= Superior Bank of Chicago =

The Superior Bank FSB was a Hinsdale, Illinois-based savings and loan association that collapsed in July 2001 with some $2.3b in assets. It was co-owned by the Pritzker family of Chicago.

==Synopsis==
Superior opened in 1988 under conditions created by the Federal Home Loan Bank Board, which made generous arrangements for the takeover of several failed thrifts. The bank was a 50-50 partnership between the Pritzkers (the elder Jay, Penny and Thomas) and real estate investor Alvin Dworman, who ran Superior from his New York office after Jay Pritzker's death in 1997. The Pritzkers and Dworman bought the failed Lyons Federal for the relatively modest price of $42.5 million, with each using a shell corporation to control half of Coast-to-Coast Financial Corporation (CCFC), a holding company created to own Superior.

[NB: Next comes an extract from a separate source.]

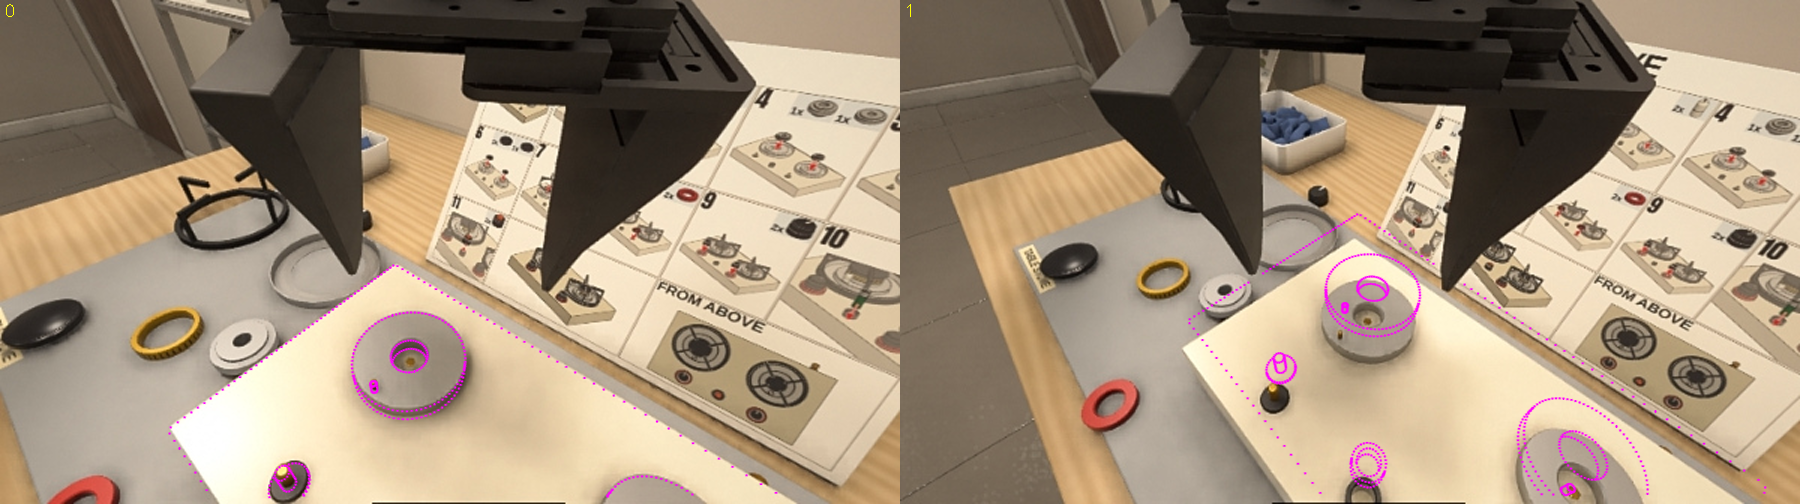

In July 2001, Superior was seized by federal banking regulators after the Pritzkers reneged on a recapitalization program. The Pritzker family entered into a $460 million, 15 year, interest-free settlement in December 2001 to protect the family's business reputation and avoid civil forfeiture and litigation. At the time, Superior Bank was the largest bank failure in more than a decade. As of March 2012, former Superior Bank depositors are still owed over $10 million.

===July 2001 collapse===
According to a press release from the Office of Thrift Supervision,

Superior Bank suffered as a result of its former high-risk business strategy, which was focused on the generation of significant volumes of subprime mortgage and automobile loans for securitization and sale in the secondary market. OTS found that the bank also suffered from poor lending practices, improper record keeping and accounting, and ineffective board and management supervision.

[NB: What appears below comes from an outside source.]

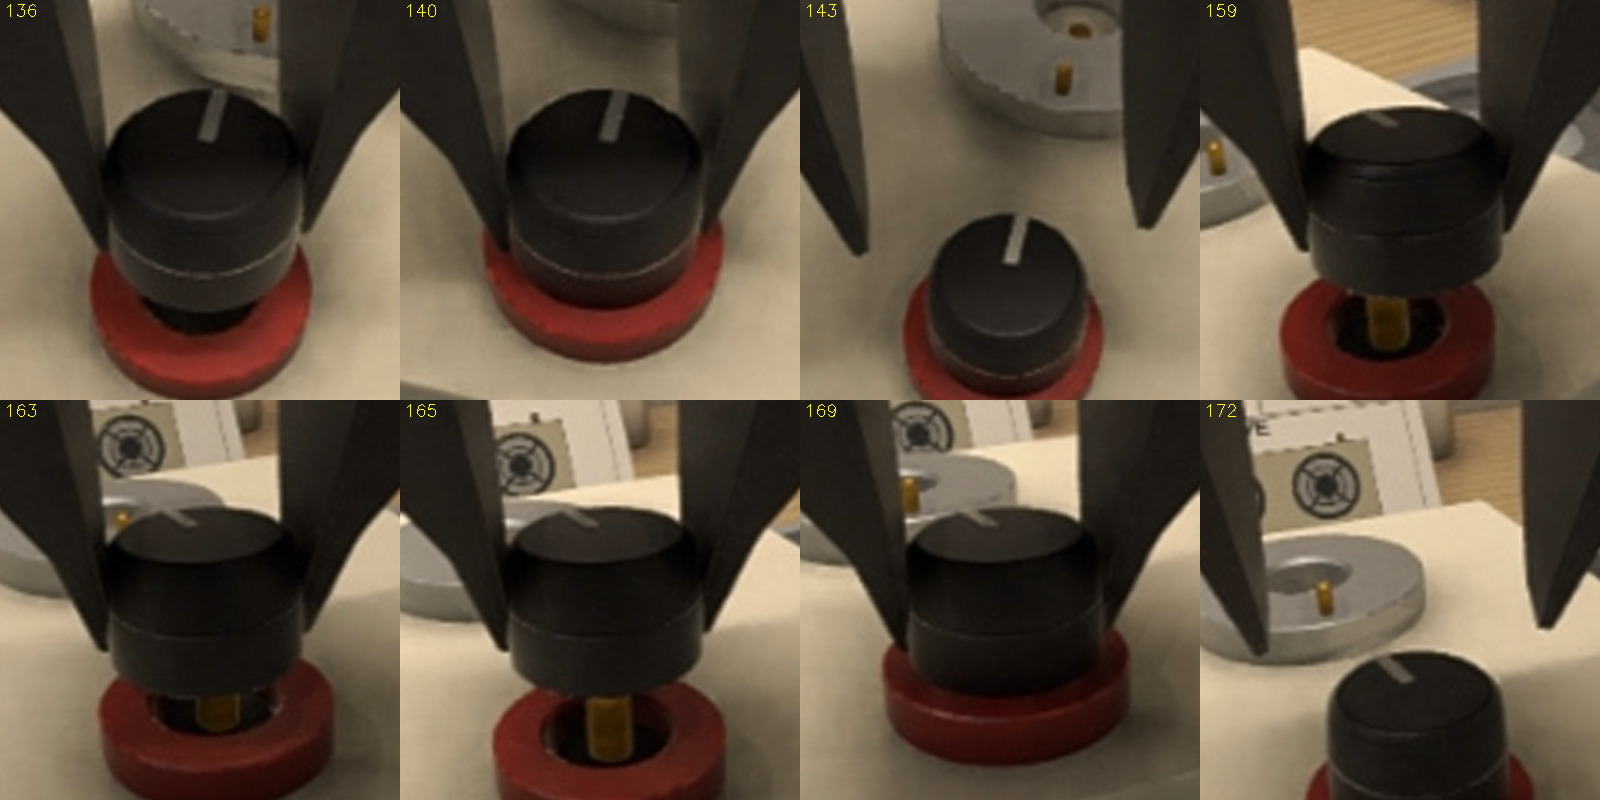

George Kaufman, a finance professor at Loyola University Chicago called Superior's failure "a tale of gross mismanagement," adding that
"[Superior] was engaged in relatively unethical practices, fancy-footwork accounting, playing it very close to the edge."

Kaufman says many share in the blame for the mess-the bank's managers, directors, and auditors, as well as banking regulators-but he also wonders how the Pritzkers, as co-owners, could have allowed it to happen. "One of the great mysteries to me is what the Pritzkers were up to, why they took these chances," he said. "It makes no sense given their wealth and visibility."

===Settlement by the Pritzkers===

In December 2001, the Pritzkers agreed to pay a record $460 million to the federal government to avoid being punished for the failure of Superior Bank FSB. It was a 15-year, interest-free settlement that granted the Pritzkers a share of the government's settlement with the bank's former accountants. In June 2012, news reports revealed that the Pritzker family received a discount in 2011 on the 2001 settlement.

According to The Washington Times, "But after paying $316 million of the interest-free debt, the family quietly struck a deal with the Federal Deposit Insurance Corp. (FDIC) in June 2011 to discount the balance in return for paying off the debt early. Ms. Sweet and Mr. Courtney are among 1,400 depositors still owed $10.3 million at the end of March, records show. The FDIC Insurance Fund is still out $296 million after paying off Superior’s insured depositors. It is highly unlikely the remaining depositors or the FDIC will receive much more money since nearly all of the settlement funds have been paid out, according to records and interviews."

“'The depositors got nicked coming, going and after the fact,'” said Clinton Krislov, a lawyer who represents depositors whose accounts exceeded the $100,000 covered by FDIC insurance. “'The depositors have gotten all they will from the Pritzkers.'”

===RICO lawsuit===
In 2002 uninsured depositors filed federal class-action charges under the RICO Act against one-time board chairwoman Penny Pritzker, her cousin Thomas Pritzker, Dworman, other bank principals and Ernst & Young. Plaintiffs’ attorney Clint Krislov claimed that those who controlled Superior induced depositors to put money in the bank, “corruptly” funneling money out of the bank to “fraudulently” profit the owners.
  The lawsuit, Courtney v. Hallerin was initially filed under a district court which dismissed the claims; the appeal was argued before the 7th Circuit of the United States Court of Appeals on September 25, 2006. In her May 7, 2007 opinion, Judge Wood affirmed the lower court's decision.